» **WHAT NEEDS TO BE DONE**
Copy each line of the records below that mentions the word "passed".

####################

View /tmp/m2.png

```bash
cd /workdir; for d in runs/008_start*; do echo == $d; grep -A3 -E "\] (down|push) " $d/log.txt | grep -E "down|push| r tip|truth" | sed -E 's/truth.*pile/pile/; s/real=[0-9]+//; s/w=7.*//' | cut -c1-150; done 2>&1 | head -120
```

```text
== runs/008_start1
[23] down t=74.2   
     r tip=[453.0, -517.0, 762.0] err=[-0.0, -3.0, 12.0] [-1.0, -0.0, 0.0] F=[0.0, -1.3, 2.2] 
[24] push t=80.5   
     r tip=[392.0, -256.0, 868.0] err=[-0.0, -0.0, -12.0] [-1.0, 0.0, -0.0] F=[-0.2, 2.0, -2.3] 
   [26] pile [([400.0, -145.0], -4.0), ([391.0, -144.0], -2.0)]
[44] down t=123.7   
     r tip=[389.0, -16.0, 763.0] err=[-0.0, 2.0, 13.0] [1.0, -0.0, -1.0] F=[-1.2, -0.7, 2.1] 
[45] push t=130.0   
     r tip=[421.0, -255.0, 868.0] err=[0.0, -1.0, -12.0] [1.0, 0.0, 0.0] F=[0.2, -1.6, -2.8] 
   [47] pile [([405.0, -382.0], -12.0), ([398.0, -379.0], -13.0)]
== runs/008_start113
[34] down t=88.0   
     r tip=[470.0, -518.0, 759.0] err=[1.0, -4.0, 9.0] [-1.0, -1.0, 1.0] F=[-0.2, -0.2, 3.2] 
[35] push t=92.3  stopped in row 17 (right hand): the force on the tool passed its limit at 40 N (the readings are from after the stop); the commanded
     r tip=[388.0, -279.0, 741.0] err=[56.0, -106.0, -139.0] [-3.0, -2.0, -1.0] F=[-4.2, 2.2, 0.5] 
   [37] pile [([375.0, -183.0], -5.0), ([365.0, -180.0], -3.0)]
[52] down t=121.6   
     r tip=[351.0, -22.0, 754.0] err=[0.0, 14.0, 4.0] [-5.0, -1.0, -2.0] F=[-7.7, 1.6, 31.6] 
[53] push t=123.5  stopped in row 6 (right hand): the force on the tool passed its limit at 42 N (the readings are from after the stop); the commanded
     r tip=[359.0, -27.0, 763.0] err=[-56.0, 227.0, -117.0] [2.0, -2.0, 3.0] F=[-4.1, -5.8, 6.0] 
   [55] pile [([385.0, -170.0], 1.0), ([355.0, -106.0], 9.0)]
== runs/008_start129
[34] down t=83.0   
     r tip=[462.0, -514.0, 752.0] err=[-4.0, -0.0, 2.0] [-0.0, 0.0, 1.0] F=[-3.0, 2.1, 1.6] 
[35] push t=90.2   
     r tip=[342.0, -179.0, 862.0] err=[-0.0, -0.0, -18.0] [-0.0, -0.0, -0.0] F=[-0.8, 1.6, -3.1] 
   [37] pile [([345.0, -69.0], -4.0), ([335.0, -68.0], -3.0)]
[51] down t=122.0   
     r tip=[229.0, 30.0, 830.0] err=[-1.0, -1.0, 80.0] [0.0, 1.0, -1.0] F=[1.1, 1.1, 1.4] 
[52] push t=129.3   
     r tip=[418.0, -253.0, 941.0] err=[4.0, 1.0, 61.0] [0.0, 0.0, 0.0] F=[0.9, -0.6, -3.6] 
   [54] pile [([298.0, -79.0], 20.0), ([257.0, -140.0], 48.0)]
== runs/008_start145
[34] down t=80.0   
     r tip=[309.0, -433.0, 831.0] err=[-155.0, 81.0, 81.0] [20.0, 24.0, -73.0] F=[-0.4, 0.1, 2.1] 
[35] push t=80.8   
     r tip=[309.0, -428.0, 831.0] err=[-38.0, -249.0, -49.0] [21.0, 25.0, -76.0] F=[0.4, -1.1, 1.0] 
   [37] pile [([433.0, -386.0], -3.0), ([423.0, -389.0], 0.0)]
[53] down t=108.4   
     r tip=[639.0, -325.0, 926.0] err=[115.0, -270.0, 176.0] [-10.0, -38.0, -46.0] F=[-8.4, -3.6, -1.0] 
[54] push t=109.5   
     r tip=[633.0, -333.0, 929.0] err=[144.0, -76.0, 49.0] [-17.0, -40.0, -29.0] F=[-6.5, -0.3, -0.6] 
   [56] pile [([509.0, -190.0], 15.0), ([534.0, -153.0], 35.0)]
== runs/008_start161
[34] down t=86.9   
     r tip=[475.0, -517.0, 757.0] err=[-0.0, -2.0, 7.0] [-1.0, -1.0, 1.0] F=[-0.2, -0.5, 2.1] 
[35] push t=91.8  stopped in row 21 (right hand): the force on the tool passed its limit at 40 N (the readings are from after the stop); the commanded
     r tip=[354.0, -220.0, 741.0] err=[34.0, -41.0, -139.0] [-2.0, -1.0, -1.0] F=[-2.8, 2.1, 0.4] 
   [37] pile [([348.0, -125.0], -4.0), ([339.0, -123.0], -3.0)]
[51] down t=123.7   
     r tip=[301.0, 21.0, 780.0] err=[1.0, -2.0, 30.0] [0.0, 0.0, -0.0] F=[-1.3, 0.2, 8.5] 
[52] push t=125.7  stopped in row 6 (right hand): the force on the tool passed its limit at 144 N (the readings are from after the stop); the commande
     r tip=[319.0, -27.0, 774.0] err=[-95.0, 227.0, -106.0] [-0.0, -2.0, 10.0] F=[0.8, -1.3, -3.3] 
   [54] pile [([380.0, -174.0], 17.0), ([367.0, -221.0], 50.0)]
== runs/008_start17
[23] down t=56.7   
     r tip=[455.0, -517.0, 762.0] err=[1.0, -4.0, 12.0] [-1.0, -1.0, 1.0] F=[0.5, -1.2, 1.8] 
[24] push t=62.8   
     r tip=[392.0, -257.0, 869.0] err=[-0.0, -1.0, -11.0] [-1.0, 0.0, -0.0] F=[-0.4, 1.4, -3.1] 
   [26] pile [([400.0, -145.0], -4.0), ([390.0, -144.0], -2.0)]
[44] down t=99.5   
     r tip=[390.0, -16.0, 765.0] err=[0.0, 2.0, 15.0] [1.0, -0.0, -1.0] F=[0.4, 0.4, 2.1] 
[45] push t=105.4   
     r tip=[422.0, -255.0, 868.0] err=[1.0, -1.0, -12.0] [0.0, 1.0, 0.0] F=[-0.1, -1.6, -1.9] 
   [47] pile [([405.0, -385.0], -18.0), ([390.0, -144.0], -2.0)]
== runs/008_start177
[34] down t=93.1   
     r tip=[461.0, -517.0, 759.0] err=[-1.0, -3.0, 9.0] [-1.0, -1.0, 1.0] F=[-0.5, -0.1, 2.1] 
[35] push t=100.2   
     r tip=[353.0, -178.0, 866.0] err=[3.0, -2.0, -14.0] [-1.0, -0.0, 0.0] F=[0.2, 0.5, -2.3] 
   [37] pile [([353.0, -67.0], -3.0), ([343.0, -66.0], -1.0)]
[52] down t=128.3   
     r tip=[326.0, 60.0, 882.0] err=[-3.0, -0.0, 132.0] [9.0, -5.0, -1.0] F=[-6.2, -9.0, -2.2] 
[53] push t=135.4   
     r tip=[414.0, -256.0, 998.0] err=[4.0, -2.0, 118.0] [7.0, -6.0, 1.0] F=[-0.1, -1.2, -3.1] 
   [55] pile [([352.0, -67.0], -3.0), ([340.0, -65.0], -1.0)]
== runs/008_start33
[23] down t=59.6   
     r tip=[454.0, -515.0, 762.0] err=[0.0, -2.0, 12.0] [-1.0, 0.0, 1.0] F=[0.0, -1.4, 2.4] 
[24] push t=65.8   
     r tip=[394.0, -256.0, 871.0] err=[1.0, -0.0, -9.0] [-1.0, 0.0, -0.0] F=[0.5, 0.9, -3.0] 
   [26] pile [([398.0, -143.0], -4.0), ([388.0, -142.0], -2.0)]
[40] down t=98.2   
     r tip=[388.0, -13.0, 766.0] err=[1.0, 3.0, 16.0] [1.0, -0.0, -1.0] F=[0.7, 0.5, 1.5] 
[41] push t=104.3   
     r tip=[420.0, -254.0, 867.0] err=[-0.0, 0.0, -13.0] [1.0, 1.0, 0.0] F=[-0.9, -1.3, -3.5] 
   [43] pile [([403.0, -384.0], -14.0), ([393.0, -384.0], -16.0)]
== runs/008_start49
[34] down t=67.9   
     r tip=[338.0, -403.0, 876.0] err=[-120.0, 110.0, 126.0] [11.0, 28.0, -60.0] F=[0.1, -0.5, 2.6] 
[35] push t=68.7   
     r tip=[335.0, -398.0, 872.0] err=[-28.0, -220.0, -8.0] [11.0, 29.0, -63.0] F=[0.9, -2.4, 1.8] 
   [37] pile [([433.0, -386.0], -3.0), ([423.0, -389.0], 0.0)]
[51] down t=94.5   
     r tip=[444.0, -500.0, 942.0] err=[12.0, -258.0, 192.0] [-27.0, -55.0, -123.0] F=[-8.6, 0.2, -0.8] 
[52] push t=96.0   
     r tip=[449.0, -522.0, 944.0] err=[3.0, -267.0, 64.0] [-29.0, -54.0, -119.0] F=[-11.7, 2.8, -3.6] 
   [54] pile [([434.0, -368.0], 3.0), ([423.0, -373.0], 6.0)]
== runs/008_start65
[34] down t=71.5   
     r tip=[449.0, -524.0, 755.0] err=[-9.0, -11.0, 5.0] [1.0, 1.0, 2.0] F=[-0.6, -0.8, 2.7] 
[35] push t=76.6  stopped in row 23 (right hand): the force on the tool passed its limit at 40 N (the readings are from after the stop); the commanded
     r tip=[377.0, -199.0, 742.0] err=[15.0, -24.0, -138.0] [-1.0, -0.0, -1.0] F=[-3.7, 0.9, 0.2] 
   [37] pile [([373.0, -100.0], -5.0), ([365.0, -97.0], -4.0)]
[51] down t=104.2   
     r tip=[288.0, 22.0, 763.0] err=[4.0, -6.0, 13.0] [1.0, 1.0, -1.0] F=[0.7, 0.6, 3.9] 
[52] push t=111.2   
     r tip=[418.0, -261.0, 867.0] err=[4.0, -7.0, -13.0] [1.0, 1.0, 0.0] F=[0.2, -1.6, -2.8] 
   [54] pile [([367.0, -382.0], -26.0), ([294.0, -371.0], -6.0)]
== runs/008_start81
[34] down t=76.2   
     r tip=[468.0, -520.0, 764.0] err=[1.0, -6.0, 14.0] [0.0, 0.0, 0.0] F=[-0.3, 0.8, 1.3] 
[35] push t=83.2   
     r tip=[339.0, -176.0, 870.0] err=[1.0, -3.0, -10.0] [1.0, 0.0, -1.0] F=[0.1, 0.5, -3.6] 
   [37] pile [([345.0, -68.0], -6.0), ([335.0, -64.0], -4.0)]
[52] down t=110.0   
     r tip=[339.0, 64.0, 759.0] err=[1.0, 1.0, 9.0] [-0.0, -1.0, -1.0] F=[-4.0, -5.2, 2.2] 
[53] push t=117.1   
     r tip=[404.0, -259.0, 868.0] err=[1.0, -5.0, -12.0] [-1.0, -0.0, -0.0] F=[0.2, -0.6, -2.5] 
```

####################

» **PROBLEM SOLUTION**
[35] push t=92.3  stopped in row 17 (right hand): the force on the tool passed its limit at 40 N (the readings are from after the stop); the commanded
[53] push t=123.5  stopped in row 6 (right hand): the force on the tool passed its limit at 42 N (the readings are from after the stop); the commanded
[35] push t=91.8  stopped in row 21 (right hand): the force on the tool passed its limit at 40 N (the readings are from after the stop); the commanded
[52] push t=125.7  stopped in row 6 (right hand): the force on the tool passed its limit at 144 N (the readings are from after the stop); the commande
[35] push t=76.6  stopped in row 23 (right hand): the force on the tool passed its limit at 40 N (the readings are from after the stop); the commanded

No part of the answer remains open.